Background: The vast majority of patients with high-grade gliomas (HGG) over-express interleukin 4 (IL4)-independent binding sites for IL13 in situ. In addition, mutated IL13-based cytotoxins directed specifically toward glioma-associated sites are arguably the most active anti-glioma agents. Two IL13 receptor (R) proteins were identified: (1) IL13R alpha', a component of the signaling, heterodimeric high-affinity receptor for IL13 that is shared with IL4, and (2) IL13R alpha, a monomeric, IL4-independent receptor.
Materials and methods: We analyzed gene expression of IL13R alpha, IL13R alpha' and that of IL4Rbeta, which is the other subunit of the shared IL13/4 receptor. The study was conducted with 40 human normal adult tissues, 20 discrete regions of the central nervous system (CNS), 7 fetal tissues, several cultured cell lines, and surgical CNS specimens.
Results: The most striking feature of the IL13R alpha gene expression was the virtual lack of its transcripts within the CNS. Furthermore, only the testes exhibited a prominent presence of the mRNA for IL13R alpha among peripheral organs. In contrast, the components of the shared IL13/4 receptor were readily detected both in the CNS and in vital organs, such as liver, heart, lungs, and gastrointestinal tract.
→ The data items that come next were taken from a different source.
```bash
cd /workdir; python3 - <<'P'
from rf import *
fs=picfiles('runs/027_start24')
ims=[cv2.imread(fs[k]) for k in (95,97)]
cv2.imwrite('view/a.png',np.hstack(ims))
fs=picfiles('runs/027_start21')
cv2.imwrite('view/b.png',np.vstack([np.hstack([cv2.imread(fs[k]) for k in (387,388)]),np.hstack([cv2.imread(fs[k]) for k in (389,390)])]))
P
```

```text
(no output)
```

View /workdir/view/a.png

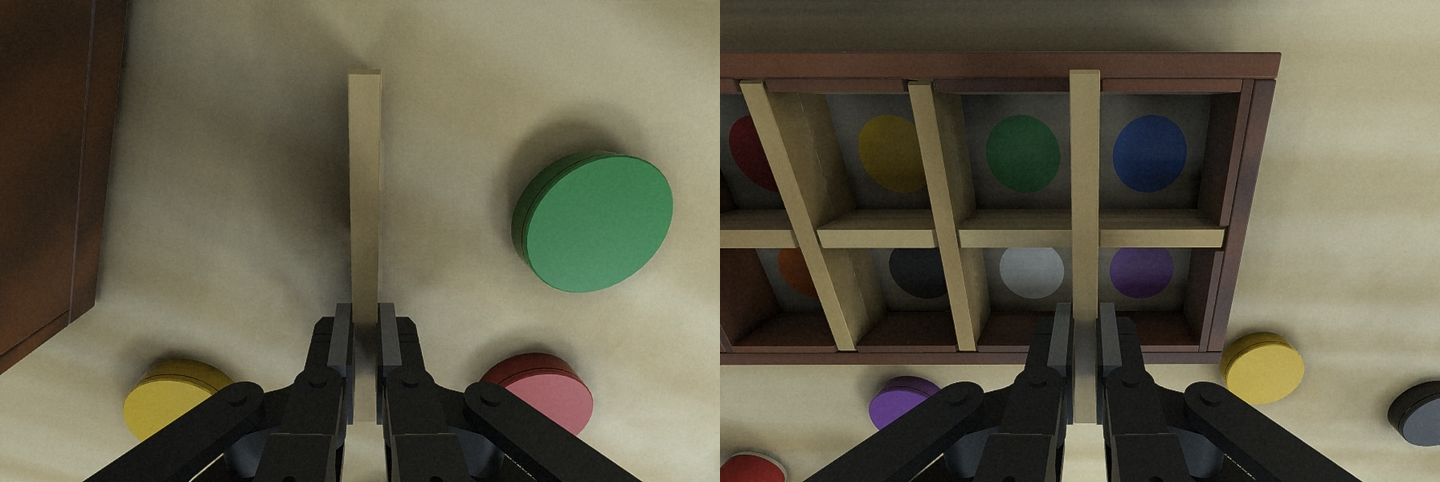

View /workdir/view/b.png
Conclusions: The results strongly support a need to redirect IL13 towards its more restrictive, IL4-independent, receptor for glioma diagnosis and therapies. Moreover, the gene for IL13R alpha resides on chromosome X. Since IL13R alpha is (1) a cancer-associated protein, (2) virtually restricted to testes among normal tissues, and (3) its gene is on chromosome X, IL13R alpha is unexpectedly categorized as a cancer/testis antigen. Our findings make IL13R alpha even more attractive as a target for variety of approaches in glioma molecular management.